If it's possible to manipulate the patterns, they could help treat larger volumes of water more efficiently.

When studying the self-organized patterns, a ceiling light caught a researcher's eye, helping to notice the water beneath the plasma was textured—similar to how the sun's glint on the ripples of a pool shows the surface is not flat.

"The deformed liquid surface had always been there, but I suddenly realized while looking at the liquid surface at a certain angle. Science is everywhere, pure and coherent," said Zimu Yang, a doctoral graduate of nuclear engineering and radiological sciences at U-M and first author of the study.

Capturing the water patterns below

As the plasma-water interactions happen within about 10 microseconds, or 10 millionths of a second, the research team developed a specialized, high-speed camera setup to capture the moment of surface perturbation.

In the experimental setup, a plasma jet is positioned just a few millimeters above the water surface. A speckled laser points down at the water from an angle, ensuring the camera will capture how the resulting wave patterns reflect the light.

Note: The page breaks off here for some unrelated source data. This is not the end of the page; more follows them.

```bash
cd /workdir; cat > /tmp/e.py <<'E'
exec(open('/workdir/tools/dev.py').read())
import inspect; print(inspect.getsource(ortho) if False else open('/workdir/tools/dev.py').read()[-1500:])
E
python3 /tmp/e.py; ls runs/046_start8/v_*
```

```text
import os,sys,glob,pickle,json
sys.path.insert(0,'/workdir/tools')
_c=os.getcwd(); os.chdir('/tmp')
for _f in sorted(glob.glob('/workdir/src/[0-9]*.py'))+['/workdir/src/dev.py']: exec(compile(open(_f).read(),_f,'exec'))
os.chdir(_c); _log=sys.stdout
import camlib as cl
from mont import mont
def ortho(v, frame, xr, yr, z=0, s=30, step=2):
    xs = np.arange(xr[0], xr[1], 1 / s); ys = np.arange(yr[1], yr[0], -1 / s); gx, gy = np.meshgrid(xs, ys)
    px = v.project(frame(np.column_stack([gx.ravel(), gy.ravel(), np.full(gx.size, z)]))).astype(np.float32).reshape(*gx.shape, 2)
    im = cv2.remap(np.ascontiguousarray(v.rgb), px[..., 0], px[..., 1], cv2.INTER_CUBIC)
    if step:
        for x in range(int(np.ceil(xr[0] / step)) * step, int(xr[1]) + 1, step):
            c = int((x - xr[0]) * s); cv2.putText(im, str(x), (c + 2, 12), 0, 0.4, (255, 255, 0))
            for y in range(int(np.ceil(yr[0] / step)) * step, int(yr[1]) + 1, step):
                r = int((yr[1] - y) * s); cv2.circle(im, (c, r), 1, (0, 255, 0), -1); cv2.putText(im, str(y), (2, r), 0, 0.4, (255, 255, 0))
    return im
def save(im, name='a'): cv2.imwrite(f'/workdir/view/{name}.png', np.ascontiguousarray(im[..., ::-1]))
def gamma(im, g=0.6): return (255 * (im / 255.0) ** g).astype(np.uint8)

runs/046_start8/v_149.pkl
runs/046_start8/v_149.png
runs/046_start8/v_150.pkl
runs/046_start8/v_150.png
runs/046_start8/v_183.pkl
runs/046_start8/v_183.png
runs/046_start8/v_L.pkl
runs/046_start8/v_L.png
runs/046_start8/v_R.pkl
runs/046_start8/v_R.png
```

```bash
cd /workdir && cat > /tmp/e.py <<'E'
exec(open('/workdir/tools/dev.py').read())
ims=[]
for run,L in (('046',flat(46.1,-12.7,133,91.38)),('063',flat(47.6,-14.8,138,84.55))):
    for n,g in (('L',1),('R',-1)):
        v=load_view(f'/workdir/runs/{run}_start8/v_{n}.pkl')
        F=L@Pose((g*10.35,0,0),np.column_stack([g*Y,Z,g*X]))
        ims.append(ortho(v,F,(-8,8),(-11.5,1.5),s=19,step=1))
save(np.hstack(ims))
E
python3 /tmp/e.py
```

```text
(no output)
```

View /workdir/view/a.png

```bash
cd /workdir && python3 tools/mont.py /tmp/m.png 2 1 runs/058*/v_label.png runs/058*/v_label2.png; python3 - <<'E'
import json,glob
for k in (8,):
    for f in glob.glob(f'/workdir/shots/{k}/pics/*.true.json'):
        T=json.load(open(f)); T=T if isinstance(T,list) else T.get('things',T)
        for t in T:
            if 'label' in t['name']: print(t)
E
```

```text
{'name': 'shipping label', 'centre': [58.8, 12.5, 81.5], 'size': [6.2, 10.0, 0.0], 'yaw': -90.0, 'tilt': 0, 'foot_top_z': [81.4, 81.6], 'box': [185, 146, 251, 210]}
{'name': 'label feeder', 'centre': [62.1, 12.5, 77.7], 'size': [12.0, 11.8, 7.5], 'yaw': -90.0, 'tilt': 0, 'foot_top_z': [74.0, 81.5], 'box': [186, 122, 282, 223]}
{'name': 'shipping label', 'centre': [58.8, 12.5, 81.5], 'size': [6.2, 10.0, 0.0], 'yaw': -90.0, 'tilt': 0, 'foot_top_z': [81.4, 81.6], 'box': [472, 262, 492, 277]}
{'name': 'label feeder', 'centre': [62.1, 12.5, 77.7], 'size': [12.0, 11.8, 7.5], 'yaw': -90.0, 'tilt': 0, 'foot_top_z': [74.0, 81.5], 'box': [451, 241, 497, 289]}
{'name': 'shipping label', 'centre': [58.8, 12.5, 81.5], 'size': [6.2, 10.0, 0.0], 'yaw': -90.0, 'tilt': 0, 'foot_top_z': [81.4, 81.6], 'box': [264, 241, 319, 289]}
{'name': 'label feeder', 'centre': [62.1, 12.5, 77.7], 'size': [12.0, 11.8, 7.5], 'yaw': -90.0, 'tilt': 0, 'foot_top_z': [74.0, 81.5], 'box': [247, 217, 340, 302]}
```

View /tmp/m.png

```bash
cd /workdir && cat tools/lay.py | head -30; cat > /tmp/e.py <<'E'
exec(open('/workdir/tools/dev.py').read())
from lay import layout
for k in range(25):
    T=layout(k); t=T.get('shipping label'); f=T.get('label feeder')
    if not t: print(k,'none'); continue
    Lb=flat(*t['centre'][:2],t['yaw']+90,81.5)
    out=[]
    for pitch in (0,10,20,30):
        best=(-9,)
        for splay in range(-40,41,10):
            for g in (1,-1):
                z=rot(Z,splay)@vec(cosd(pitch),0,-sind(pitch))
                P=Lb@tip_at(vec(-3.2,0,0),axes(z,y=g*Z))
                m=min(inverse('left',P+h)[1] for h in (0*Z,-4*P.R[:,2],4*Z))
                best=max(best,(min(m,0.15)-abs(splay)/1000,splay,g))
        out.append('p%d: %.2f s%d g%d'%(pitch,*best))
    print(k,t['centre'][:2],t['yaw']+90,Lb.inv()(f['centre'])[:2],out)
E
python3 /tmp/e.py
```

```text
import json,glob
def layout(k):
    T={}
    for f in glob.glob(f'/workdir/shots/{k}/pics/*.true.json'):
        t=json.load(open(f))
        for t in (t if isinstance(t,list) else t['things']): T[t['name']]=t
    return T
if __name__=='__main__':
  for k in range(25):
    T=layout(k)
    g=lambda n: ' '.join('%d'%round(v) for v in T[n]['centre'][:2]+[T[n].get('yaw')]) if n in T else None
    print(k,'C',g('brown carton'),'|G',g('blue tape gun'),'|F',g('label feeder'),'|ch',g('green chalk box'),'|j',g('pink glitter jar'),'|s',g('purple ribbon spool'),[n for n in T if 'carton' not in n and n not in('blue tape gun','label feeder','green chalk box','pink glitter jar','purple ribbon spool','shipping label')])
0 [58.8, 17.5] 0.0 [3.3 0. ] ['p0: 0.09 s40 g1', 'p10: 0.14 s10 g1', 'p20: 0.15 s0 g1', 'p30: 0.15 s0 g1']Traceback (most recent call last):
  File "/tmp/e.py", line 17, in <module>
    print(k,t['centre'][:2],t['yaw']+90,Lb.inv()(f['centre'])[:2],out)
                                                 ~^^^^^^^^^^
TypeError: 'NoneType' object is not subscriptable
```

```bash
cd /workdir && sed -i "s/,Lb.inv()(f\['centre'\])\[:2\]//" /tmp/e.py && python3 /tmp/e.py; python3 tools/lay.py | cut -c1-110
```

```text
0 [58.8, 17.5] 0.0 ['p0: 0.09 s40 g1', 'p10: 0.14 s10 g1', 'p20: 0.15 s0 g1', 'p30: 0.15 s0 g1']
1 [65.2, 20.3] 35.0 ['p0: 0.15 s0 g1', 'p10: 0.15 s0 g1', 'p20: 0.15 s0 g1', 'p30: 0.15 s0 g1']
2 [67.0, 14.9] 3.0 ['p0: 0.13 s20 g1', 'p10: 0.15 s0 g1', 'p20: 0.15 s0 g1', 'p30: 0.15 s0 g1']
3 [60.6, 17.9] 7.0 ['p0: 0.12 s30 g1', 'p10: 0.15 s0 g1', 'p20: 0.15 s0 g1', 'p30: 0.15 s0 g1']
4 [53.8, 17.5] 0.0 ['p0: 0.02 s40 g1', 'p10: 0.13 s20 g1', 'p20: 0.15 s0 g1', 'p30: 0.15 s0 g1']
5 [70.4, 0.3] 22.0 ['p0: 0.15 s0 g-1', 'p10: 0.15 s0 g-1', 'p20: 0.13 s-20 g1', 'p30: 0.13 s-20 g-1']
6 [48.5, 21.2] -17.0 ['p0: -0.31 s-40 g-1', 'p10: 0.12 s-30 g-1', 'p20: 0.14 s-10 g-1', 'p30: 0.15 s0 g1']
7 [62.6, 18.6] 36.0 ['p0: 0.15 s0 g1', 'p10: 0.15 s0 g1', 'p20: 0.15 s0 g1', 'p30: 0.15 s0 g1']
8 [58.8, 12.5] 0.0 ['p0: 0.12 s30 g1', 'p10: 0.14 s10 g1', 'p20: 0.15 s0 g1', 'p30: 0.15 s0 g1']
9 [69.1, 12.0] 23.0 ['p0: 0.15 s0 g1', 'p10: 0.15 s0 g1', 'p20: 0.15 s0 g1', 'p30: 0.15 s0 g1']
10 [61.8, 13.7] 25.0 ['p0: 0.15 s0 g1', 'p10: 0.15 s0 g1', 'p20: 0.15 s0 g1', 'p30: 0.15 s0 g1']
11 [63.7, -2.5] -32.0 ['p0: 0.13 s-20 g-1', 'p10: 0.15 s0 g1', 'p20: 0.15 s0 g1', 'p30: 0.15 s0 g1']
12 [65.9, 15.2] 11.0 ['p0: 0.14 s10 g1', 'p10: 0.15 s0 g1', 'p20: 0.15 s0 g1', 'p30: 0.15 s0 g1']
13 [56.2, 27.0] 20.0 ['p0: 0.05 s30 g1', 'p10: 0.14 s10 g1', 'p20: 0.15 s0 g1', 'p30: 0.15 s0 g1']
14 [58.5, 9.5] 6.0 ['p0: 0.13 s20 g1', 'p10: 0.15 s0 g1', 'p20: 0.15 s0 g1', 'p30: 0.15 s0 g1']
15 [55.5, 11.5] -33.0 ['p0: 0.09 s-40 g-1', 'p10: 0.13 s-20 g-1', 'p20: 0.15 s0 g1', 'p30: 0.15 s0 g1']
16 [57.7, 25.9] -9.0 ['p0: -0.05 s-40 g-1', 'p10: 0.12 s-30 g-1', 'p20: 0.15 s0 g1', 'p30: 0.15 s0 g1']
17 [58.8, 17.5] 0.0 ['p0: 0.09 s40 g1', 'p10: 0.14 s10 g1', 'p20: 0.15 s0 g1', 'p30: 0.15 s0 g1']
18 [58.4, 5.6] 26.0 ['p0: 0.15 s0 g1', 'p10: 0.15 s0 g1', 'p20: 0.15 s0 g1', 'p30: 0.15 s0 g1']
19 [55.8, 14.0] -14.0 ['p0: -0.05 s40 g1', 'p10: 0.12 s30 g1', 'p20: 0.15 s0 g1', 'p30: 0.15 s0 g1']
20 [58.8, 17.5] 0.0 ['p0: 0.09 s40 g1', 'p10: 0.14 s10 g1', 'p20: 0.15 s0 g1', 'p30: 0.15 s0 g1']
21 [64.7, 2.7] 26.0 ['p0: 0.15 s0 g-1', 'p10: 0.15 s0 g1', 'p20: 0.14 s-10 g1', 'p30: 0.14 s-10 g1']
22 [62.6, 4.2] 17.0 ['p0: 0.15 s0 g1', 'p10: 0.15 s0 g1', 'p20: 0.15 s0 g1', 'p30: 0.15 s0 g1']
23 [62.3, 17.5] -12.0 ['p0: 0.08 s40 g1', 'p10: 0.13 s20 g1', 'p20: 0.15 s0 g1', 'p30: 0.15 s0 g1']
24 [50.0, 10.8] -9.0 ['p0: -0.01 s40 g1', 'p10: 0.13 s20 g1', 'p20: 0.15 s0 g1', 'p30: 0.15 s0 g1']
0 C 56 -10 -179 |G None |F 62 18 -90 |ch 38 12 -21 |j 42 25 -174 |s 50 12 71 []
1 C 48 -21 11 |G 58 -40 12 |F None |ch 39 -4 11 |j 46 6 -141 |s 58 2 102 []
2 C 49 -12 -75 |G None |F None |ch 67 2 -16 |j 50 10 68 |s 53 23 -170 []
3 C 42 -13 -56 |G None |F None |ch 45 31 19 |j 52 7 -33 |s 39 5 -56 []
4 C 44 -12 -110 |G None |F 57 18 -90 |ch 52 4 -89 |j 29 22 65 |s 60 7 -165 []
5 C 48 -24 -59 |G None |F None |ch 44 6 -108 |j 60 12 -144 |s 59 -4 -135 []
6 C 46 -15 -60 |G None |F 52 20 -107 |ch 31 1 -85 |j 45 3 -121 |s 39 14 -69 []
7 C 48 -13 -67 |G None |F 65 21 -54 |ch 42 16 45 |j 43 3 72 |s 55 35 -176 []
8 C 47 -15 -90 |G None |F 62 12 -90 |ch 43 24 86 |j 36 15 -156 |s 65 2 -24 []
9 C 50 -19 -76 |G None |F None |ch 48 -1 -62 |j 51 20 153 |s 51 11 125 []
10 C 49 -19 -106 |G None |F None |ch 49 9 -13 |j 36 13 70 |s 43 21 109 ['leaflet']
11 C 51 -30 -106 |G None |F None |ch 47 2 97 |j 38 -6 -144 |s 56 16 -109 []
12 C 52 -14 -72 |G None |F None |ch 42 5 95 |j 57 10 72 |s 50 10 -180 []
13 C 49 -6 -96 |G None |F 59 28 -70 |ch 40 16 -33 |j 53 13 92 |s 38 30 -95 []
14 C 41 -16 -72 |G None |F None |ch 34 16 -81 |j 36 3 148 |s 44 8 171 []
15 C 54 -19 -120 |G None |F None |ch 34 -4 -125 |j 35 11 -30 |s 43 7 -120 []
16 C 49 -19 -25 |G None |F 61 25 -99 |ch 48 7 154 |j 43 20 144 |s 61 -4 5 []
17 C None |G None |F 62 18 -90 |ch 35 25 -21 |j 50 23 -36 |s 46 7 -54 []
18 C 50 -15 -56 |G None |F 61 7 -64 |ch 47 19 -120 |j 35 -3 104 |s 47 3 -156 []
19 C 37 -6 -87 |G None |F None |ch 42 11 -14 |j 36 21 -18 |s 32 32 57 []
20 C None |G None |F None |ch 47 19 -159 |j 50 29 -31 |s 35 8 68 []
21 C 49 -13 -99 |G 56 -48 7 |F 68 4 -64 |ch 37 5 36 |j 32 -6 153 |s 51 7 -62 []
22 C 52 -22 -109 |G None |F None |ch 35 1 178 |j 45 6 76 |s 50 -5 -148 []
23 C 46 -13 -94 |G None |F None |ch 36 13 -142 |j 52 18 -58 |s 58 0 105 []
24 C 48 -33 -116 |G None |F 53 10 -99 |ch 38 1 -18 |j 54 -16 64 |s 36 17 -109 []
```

The researchers synchronized the high-speed camera to the fast, high-voltage plasma jet pulses to capture the exact moment the plasma and water interact. The images revealed that the plasma pushes the water away via an electrical field, creating a mirror image of the electrical forces coming from the plasma pattern above it.

To understand how the patterns evolve, the researchers repeated the experiment many times while increasing the time between pulse and camera capture. Precisely timed shots confirmed that the plasma pattern causes the water deformation, not the other way around. At the pattern boundary, surface waves form. The resulting waves are driven by the plasma pattern and could be altered by adjusting the gas flow rate and heating rate of the plasma.

"If this could be controlled and perhaps enlarged, plasma methods can be scaled up to treat larger volumes and ultimately be integrated into water treatment plants to remove contaminants, including PFAS," said Yang.